Museum working party 11th May 2023

A dry start brought out a good showing for this mornings working party. Allan Black, Andy Sheffield, Charles Benedetto, Pete Thomas, Max Birchenough and John Olsen were in the yard to continue cleaning up the ex GWR metal slate wagon basket and further dismantle the Corris mail waggon.

Allan and Max had to wait a short time before they could start applying the wire wheel equipped angle grinders to the basket as our electrical kit was being PAT tested this morning, but after about 15 minutes delay they were busy. The rest of the gang attempted to shift the nuts on the cross bars of the Corris wagon, but even after heating up with a blow torch the first nut remained unmoved. This was partly due to the long cross bars acting as torsion bars thus cushioning any attempt to use a hammer on a spanner to break the rust ‘seal’. Reluctantly John agreed that we should cut away the nut on one end and then extract the bar. Andy set to work with an angle grinder fitted with a cutting disc, but even with the side of the nut cut away it still took some ‘persuading’ with a hammer and cold chisel to start turning the remnant of the nut.

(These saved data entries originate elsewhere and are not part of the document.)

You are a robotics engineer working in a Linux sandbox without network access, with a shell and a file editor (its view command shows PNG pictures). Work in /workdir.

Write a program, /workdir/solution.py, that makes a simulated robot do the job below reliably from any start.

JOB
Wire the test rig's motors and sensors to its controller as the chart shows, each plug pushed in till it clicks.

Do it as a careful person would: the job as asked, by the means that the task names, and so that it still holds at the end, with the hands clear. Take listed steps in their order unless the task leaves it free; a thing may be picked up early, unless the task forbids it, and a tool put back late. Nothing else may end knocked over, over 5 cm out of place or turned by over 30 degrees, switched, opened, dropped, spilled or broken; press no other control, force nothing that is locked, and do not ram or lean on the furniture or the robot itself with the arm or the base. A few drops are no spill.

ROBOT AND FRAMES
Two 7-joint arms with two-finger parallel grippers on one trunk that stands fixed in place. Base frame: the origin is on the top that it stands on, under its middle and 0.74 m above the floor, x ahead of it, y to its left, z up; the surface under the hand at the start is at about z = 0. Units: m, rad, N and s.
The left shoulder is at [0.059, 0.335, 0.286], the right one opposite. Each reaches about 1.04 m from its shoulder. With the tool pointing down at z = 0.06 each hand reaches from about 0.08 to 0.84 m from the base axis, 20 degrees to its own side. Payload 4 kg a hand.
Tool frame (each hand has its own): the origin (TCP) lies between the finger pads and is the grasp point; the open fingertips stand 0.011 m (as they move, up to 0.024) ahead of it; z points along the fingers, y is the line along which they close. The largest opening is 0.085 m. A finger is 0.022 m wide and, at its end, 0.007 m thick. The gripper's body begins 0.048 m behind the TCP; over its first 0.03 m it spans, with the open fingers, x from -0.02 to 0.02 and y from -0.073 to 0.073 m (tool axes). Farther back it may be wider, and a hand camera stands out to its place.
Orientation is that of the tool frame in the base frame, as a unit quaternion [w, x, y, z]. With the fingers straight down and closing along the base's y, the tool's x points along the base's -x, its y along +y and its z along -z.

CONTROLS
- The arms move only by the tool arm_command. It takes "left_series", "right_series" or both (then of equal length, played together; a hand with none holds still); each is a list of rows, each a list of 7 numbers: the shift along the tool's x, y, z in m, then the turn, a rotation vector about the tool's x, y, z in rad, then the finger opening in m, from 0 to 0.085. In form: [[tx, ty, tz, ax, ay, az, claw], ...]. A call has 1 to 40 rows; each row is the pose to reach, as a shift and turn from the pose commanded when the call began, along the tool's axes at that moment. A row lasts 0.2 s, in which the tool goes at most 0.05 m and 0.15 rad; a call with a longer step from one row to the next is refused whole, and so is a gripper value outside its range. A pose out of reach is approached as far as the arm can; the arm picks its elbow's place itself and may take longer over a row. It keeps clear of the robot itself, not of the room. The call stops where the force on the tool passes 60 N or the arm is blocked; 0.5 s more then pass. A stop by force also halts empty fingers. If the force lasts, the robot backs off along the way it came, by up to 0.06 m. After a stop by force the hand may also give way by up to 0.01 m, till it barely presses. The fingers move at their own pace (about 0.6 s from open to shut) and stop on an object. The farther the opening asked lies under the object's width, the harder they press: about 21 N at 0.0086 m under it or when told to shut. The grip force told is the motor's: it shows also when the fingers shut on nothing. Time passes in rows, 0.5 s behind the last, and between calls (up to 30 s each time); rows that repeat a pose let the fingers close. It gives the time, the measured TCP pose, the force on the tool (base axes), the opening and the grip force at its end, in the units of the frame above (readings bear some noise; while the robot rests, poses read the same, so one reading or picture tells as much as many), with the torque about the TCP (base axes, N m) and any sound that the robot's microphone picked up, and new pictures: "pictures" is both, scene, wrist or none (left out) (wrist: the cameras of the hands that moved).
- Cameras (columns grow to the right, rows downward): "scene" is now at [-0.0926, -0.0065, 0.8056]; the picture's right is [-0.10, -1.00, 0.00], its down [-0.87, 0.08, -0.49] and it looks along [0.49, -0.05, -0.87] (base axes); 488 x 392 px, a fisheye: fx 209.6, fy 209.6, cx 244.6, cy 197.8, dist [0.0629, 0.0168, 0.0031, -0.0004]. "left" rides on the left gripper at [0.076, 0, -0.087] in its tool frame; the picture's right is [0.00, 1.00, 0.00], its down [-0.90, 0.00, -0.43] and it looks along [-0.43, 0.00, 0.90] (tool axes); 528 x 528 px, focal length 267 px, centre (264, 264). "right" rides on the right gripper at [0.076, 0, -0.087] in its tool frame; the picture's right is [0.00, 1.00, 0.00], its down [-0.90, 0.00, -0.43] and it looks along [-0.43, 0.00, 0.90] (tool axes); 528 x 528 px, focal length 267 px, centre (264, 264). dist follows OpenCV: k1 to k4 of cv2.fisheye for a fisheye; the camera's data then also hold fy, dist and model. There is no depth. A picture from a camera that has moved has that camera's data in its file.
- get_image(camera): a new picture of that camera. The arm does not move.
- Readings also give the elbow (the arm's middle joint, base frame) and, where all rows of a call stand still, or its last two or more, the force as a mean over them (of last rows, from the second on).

We stopped for our coffee break when Ann McCanna and Mike Green arrived on site and sat out on the platform in the warm sunshine that had broken through the cloud layer. We all squeezed up to make a space for Tom Place to join us as we tucked into the chocolate biscuits.

Returning to the yard Allan and Max continued the patient task of removing old paint and rust while the rest of the gang removed the two end cross bars after the nuts on one end had been cut away; but even then the bars needed to be hammered out of the frame revealing that the metal within the wooden frame had rusted very badly. Our attention then turned to the first of the two cross bars that hold the brake shoes, first with the cutting disc, then the hammer and chisel and then the hammer on the bar. The bar didn’t shift! It took the two pound lump hammer and a good swing before it began to move and only when it finally came out did we find the cause of such resistance to movement; the end had been bent into a shallow S shape. It seems unlikely that this occurred due to any operational mishap as the bar is nearly 3/4” thick, so we must presume it was intentionally bent, possibly to correct for an incorrect position of the hole in the frame causing problems with operating the brake shoes.

Rather than attempting to remove the other big cross bar we finished the morning on one of the smaller horizontal bolts holding one of the axleboxes in place using Pete’s hammer action compressed air tool, but the degree of rusting defeated it. Only after heating the nut with the blow torch and then giving the spanner a whack with a hammer did it finally begin to unscrew the bolt. It seems that the frame has been very wet for long periods of time and this not only resulted in the rot in the headstock joints, but has also likely severely corroded every single bolt passing through the frame.

We were presented with a salvaged, and slightly bent, brake operating lever and shaft from a TR slate wagon by Mike Christiansen who had salvaged it from the stream in Abergynolwyn; thank you Mike. This might make a working brake lever on a future wagon rebuild once cleaned up and straightened out.